To be sure, the “pro-worker” clauses in the Six-Year Plan exist because the workers were already powerfully organizing. They are significant clues to a rapidly developing revolutionary situation. In the face of it the Calles gang manoeuvres to keep the struggle in the cultural field. It is easier, obviously, to go “Left” in painting, writing, and teaching, than to give way to revolutionary pressure where it touches Calles and Co. capitalists and affects imperialist pockets. Hence the focus of the fight now is the “socialist education” law which constitutes exactly nothing more and nothing less than a stiff blow to the church. For the only economic basis left the clergy is teaching in “lay” private schools. Obviously they cannot teach “socialism” as the law requires; it means excommunication from the church. The church takes a desperately defensive position, calling for American intervention, since that is now, literally, its only hope. The government meanwhile, builds a good rousing show out of the fight. It gives the petty bourgeois demagogues something to do, and the intelligentsia – noisily “socialist” on the Left wing of the Calles party-something confusing to think about. Presumably it is supposed to convince the workers and peasants that Calles is Lenin after all.
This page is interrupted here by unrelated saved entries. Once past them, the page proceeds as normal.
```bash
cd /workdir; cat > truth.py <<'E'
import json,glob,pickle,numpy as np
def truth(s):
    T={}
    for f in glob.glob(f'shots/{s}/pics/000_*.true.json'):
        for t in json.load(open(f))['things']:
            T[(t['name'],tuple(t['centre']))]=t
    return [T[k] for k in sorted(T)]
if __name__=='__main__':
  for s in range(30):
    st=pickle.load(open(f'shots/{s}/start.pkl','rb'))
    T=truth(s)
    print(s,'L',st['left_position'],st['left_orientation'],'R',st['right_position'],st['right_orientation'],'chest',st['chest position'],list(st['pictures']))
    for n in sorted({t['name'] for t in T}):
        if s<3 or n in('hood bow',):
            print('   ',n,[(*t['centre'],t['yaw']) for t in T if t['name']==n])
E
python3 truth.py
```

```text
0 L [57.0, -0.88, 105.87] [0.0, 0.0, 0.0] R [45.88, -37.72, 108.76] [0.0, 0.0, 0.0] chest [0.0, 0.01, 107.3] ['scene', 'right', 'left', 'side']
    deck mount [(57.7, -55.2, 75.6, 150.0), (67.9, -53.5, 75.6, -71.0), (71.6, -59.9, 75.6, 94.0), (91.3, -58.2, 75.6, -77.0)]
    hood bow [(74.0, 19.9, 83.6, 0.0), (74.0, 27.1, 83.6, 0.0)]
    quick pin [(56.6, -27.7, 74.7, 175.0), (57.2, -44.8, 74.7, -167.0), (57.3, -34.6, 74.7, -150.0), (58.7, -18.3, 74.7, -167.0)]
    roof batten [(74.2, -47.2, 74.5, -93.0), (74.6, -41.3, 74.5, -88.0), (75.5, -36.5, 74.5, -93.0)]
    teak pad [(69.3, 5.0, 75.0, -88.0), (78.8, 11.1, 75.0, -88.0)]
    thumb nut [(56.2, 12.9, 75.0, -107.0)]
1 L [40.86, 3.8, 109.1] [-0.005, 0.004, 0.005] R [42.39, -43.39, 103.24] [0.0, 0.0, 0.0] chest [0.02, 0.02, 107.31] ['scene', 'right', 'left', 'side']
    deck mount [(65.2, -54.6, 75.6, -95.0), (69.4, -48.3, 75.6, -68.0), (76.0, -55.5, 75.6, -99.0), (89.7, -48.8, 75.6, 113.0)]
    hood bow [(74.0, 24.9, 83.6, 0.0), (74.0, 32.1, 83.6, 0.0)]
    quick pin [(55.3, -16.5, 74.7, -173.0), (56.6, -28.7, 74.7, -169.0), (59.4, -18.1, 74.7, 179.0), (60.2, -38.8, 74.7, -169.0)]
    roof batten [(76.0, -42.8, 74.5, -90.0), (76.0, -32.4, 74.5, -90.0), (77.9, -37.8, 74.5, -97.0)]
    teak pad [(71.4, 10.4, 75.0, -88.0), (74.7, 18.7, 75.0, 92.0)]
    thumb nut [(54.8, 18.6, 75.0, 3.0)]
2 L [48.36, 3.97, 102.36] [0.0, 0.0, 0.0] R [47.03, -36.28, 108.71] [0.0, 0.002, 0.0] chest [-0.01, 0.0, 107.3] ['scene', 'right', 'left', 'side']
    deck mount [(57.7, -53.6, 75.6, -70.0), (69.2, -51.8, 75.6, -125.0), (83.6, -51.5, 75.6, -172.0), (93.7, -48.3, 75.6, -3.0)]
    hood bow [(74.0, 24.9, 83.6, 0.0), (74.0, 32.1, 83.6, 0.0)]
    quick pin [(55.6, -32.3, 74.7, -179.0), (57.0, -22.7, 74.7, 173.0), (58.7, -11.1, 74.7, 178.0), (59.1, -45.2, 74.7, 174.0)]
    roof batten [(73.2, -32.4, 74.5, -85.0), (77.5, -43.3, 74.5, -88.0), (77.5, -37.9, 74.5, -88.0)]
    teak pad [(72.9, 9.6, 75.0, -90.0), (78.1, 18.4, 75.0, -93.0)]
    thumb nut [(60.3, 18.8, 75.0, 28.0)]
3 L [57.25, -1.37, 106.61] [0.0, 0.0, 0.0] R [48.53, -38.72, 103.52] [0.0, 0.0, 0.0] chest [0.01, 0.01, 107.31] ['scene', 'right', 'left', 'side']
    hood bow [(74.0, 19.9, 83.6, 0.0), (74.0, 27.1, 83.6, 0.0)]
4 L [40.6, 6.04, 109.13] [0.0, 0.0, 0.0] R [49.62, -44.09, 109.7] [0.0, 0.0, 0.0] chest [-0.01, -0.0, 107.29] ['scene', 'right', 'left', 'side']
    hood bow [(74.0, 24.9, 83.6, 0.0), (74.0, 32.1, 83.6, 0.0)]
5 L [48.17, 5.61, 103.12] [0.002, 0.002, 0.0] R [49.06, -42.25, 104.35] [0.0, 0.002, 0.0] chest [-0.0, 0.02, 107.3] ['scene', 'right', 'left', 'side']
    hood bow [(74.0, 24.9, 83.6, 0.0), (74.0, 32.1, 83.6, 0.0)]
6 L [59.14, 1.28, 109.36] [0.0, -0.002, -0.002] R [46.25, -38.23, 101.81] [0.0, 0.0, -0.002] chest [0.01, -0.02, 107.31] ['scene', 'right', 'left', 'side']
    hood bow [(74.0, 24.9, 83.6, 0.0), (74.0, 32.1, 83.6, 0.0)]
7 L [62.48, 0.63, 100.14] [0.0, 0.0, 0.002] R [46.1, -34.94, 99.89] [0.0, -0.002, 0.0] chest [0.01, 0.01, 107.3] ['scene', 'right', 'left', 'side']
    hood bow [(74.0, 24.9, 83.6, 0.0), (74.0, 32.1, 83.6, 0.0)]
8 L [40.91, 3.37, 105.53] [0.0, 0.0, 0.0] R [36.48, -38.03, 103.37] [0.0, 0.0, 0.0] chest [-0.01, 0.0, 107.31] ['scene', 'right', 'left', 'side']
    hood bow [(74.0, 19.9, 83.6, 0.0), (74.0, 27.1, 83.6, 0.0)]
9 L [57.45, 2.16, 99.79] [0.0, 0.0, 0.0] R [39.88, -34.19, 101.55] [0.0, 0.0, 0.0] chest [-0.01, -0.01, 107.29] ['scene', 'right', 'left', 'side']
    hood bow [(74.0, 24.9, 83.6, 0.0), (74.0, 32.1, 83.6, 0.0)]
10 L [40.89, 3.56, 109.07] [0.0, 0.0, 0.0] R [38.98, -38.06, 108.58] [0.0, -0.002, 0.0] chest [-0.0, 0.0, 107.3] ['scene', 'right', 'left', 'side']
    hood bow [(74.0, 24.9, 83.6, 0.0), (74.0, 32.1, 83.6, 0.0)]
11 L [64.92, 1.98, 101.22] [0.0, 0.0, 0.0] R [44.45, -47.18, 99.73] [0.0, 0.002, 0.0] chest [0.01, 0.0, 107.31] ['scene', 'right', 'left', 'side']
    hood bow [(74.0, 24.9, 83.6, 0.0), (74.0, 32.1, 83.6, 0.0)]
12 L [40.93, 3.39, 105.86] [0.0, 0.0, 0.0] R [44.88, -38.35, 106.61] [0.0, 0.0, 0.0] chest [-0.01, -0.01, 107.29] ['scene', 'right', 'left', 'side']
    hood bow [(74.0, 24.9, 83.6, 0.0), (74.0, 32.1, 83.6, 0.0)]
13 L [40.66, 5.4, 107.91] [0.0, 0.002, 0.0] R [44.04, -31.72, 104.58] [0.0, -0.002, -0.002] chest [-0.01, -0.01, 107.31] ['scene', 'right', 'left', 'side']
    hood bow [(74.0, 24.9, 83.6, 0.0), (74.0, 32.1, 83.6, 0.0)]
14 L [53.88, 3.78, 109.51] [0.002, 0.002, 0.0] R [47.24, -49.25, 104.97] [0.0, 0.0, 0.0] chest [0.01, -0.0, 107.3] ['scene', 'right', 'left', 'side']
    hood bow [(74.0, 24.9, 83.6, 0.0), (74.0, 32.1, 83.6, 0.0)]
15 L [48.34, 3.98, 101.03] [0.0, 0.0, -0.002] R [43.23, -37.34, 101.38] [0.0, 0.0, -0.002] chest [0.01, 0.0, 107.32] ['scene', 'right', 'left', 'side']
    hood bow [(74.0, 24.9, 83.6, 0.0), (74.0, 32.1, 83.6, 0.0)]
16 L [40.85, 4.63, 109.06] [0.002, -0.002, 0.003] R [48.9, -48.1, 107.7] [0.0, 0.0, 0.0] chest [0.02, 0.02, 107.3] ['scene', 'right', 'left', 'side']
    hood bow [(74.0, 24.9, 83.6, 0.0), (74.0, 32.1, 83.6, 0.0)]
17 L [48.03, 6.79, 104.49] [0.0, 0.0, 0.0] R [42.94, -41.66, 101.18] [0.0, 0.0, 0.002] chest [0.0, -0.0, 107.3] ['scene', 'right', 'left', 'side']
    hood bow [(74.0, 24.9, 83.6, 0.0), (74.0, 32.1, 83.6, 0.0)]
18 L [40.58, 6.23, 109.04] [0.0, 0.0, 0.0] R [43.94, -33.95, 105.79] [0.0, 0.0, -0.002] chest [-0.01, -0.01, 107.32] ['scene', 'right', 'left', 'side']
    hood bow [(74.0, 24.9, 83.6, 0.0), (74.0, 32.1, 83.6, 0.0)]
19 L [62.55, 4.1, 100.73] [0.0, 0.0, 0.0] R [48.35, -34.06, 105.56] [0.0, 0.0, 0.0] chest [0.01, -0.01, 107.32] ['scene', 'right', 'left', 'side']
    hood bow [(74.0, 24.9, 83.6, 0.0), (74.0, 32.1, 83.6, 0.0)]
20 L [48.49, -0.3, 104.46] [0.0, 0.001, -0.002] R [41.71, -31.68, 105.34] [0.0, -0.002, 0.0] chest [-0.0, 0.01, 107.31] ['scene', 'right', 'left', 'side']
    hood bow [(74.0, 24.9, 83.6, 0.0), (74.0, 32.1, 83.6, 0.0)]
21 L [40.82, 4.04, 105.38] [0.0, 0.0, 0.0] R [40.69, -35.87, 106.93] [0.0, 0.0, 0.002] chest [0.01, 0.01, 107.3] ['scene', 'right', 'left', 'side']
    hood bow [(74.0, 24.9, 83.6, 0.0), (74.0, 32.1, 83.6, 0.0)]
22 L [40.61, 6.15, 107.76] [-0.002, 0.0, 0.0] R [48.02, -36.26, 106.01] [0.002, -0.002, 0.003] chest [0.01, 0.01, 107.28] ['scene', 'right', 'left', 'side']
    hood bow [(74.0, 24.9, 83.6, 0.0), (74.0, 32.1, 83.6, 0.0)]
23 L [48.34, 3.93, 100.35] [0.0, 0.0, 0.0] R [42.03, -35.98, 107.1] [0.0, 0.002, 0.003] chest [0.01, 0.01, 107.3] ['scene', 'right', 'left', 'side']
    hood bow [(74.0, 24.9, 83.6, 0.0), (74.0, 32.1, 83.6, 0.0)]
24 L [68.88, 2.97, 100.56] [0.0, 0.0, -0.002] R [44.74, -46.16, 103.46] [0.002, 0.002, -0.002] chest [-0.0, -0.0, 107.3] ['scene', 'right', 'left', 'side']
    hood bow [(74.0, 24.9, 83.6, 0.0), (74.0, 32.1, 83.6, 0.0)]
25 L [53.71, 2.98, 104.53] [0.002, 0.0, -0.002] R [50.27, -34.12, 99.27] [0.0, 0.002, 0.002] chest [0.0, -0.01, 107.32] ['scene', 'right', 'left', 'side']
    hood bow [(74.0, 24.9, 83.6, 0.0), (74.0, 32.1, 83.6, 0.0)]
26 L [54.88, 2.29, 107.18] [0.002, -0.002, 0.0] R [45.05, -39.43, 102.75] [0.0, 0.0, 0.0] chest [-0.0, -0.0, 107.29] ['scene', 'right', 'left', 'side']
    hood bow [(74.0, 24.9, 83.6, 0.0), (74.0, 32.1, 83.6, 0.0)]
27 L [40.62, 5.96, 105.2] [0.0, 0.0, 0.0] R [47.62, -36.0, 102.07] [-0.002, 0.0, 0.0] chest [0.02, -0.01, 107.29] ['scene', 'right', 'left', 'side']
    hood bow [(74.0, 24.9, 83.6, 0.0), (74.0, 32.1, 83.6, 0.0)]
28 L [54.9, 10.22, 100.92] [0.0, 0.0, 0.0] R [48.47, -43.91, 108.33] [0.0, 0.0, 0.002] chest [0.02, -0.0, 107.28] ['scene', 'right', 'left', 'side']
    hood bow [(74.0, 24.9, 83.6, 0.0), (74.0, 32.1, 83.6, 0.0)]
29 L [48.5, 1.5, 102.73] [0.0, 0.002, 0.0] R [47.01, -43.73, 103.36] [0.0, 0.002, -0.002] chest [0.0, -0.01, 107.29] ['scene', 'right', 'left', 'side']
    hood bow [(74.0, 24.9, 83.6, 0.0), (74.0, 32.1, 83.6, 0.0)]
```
But they are not impressed. They take no part, unless paid well, or threatened formidably, in either pro-church or pro-government parades. Riots around churches are, as a rule, artificially provoked by one or the other side. The bourgeoisie is half-indifferent, half-hopeful, and gives secret but weak support to the Catholic agitators. Certain parts of it – the liberal professionals especially – have made some attempt to support the church agitation on a “free speech” issue, claiming curiously that the socialist education measure was objectionable because: 1) It violated free speech; and 2) it wasn’t socialist enough, This petty piece of irresponsible gesturing was supported – in fact inspired by – the communist party. It made bedfellows of the reactionary rector of the University, and the radical intelligentsia, FSU brand. Much to the advantage of Calles, the Mexican working class has now reason to wonder whether the Stalinist party and the Catholic clergy are sisters under the skin. Apparently its leaders have been unable to grasp the fact that all the progressive measures advocated by the Cardenas (Calles) government were forced upon it by working class pressure. Instead of supporting them, insisting that they be carried out, they attack them on the anarchist theory that anything governmental is to be repudiated and condemned. For them too, the goal of all activity is to put on a howling revolutionary show; even if in tacit alliance with the Fathers of the Holy counter-revolution itself.